Роз вздохнула и прикрыла глаза. Когда она их открыла, глаза снова засветились оттенками лилового и зеленого. В них уже не было болотной жижи, да и лешачье злобное упрямство куда-то исчезло.
— Я была неправа, — хмуро созналась Роз. — Не было никакой артели. Паньоль писал вывески и портреты местных дам. И он взял несколько парней себе в помощь. Они готовили холсты, а за это он учил их писать вывески. За вывески платили, а денег тогда ни у кого не было. Брались за любую работу. Кто были эти парни, я не знаю. Они приходили и уходили. Потом приехал Кац. Он хвастал, что учился живописи и набивался к Паньолю в компаньоны. Но Паньоль над ним смеялся. Называл его мазилой. А потом изменил точку зрения и назначил Каца своим агентом. Хези торговался с хозяевами, которые заказывали вывески, принимал заказы и выступал на собраниях. Паньоль говорил мне, что у Каца неплохая рука, он может работать, но он лентяй.
— Значит, ты все-таки была знакома с Паньолем.
— Он бросил меня, как какую-нибудь подзаборную девку! — каркнула Роз и стала на полметра выше. — Он обещал жениться и вдруг исчез. Исчез и не оставил ничего, даже записки! Он сволочь и подлец, я ничего не хочу о нем знать!
Она снова сократилась до своих прежних птичьих размеров. Но внутри у нее все еще клокотала давняя обида. Клекот перерабатывался в сердитое сопение, от которого тряслись лиловые кудельки под сиреневой вуалькой.
— У тебя есть картины Паньоля того периода? — спросила я осторожно.
— Нет! Я порезала эти его картины на мелкие кусочки.
— А что на них было нарисовано?
— Я!
— Он подписывался «Шмерль»?
— Нет. Он писал Пэ, тире, Бе. Латинскими буквами.
— Кто же такой этот Шмерль?
— Понятия не имею! Паньоль ругал всех художников, ему никто не нравился. И называл Палестину «сионистским болотом». Он обещал увезти меня в Париж.
— Разве ты не из Парижа приехала?
— Ха! Я приехала из деревни под Варшавой.
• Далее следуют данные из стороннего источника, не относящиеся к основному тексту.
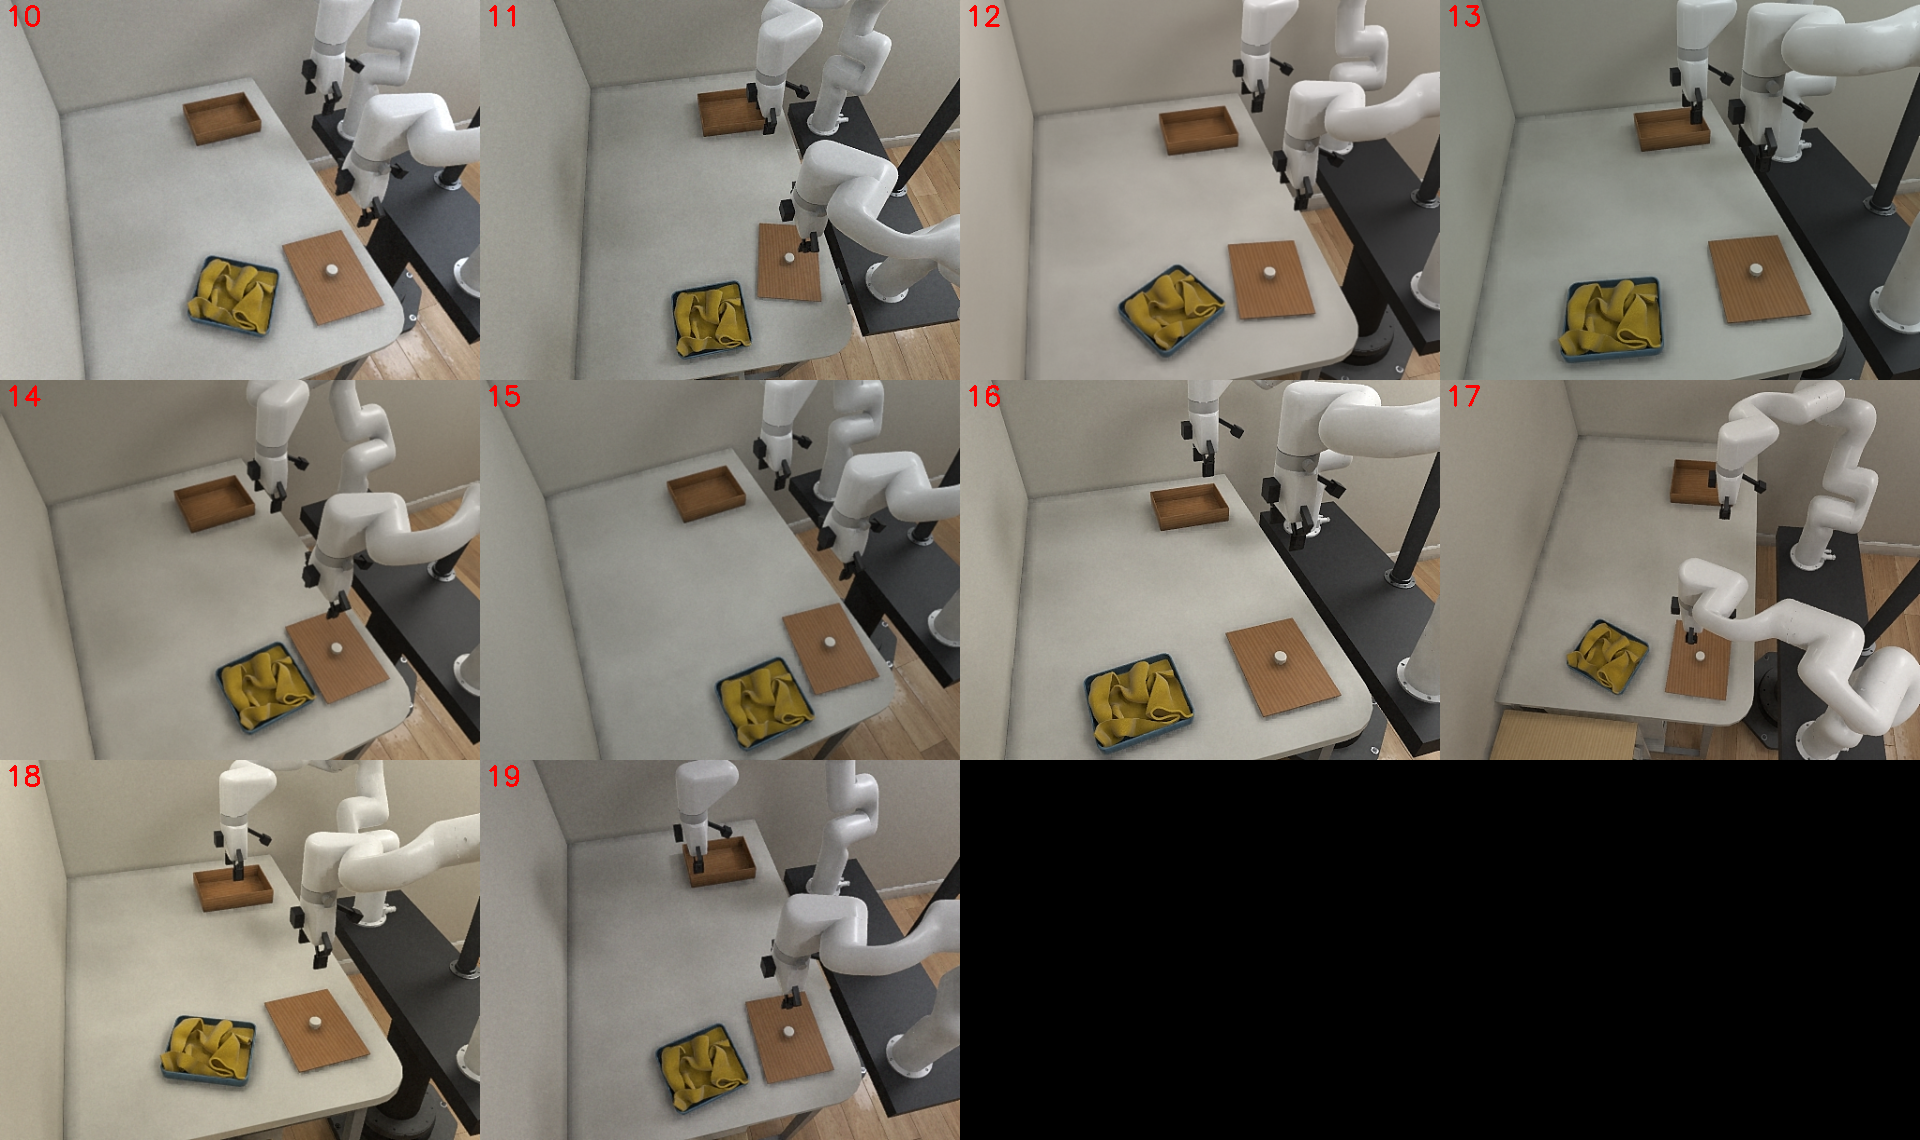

— И ты никогда не была в Париже?
— Никогда! — У старушки задрожали губы. Она собиралась расплакаться, но сумела взять себя в руки. В маленькие крепкие, чудо какие талантливые ручки. — Я была любовницей, понимаешь? Нет, ты ничего не понимаешь! В маленьком городке это — кошмар. Он меня обесчестил. Паньоль. Потом я уже не могла выйти замуж.
— Тебя не брали замуж потому, что ты когда-то была любовницей Паньоля?
— Нет. Не поэтому, а потому что потом я уже не могла идти замуж за кого угодно. Паньоль меня выдумал. Это он выдумал, что я приехала из Парижа. И он помог мне открыть ателье. И рисовал для меня модели. И придумывал такие замечательные показы, что на них приезжали дамы из Тель-Авива и из Хайфы. Рассказывали, что сама Зина Дизенгоф приезжала, хотя известно, что к тому времени она уже лежала под могильной плитой. Но кто еще из тогдашних светских дам был так известен всему ишуву[8], как Зина Дизенгоф, которую сейчас обозначают непонятным именем «Цинна»?! А потом он исчез. Уехал в Тель-Авив по делам и никогда больше не возвращался.